Suzanne heard that monsieur desired a capable bonne a tout faire at once, and that by "at once" he did not mean a fortnight hence, or even the following day—he meant "now."
The proprietress said mechanically that she would see what could be done, and asked for five francs.
"Don't you believe it!" said the gentleman, "am a widower and know the ropes—I might part with five francs and remain servantless for a month. Produce a servant. Trot one of your treasures out. Let me get a grip of it and take it away with me, and I will pay you ten—fifteen francs."
"But it happens that there is no servant on the premises this afternoon. Monsieur is not reasonable. He should comprehend that I cannot show him what I have not got."
"It is equally comprehensible, madame, that I cannot pay for what I do not see."
"Next, please," said the fat woman, shrugging her shoulders.
"Madame," began Suzanne, vehemently, "I must ask you to find another femme-de-ménage for me immediately, if you please—your Angélique that I settled with here has never turned up!"
"There you are!" cried Pariset. "Everybody says the same thing."
"Mais, monsieur!" snorted the proprietress. "Your affair is finished—the business of mademoiselle does not concern you."
"Pardon, madame, my affair is not finished; on the contrary, my need is dire. I have offspring who clamour for female ministrations, voyons. Mademoiselle will accept my apologies?"
"They are superfluous, monsieur," said Suzanne, acknowledging his bow. "But, madame, my case is urgent! I go into my new appartement in the morning, and there is nobody there yet to shake a mat or light a fire."
"And what a job it is to light a fire!" put in Pariset, with fellow feeling.
"The life they lead us, these bonnes!" responded Suzanne.

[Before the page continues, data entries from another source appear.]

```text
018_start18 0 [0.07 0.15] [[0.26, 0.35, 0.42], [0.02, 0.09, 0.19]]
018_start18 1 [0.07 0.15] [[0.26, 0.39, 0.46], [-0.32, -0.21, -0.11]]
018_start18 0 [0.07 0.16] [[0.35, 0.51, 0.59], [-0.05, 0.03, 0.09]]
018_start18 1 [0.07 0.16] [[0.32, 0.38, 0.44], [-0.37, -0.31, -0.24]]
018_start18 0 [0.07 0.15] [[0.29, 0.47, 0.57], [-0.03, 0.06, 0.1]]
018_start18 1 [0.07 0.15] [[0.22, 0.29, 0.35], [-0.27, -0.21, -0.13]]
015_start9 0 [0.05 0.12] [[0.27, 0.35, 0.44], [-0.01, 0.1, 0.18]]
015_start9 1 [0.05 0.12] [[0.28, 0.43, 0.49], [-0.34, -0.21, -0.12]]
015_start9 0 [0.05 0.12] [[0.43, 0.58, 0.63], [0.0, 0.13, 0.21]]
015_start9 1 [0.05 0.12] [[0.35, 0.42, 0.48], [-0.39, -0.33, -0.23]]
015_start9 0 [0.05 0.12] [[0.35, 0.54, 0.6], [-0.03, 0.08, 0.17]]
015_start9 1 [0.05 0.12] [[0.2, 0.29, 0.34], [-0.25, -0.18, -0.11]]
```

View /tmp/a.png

"Above all, mademoiselle, when one has two little children and is without experience. Figure yourself my confusion!"
"Dreadful, monsieur! I can imagine it."
"What do you expect me to say to you, you two?" shouted the fat woman, banging the table. "I tell you that there is no bonne waiting just now. Am I le bon Dieu to create model domestics out of the dust on the office floor?"
And at this instant the door opened, and there entered briskly a comely wench, wearing an apron, and no hat.
"Ah!" gasped Pariset and Suzanne together.
"Ah!" exclaimed the fat woman, jubilant. "Everything arranges itself! Now I know this one. I recommend her. You can take a place to-day, Marceline? Good! It is forty francs a month, as usual, and you sleep in, hein?"
"Fifty. And I sleep out—with my aunt," said Marceline, promptly, seizing the circumstances.
"I agree," announced the eager clients, in a duet.
"Mais, monsieur——" remonstrated Suzanne, dismayed.
"Mais, mademoiselle——" expostulated Pariset.
"Enfin, take her! I yield her to you. My children pine for her care, but we will suffer!"
"I am averse from appearing selfish, monsieur——"
"Ah, chivalry forbids that I wrench this unique boon from your arms, mademoiselle."
"No! She is for monsieur," said Suzanne, in a burst of magnanimity.
The proprietress picked up her pen. "Monsieur resides——?"
"No matter. I renounce my claim in favour of mademoiselle."
The proprietress dipped the pen in the inkpot: "Mademoiselle goes to the Maison Séverin, n'est ce pas?"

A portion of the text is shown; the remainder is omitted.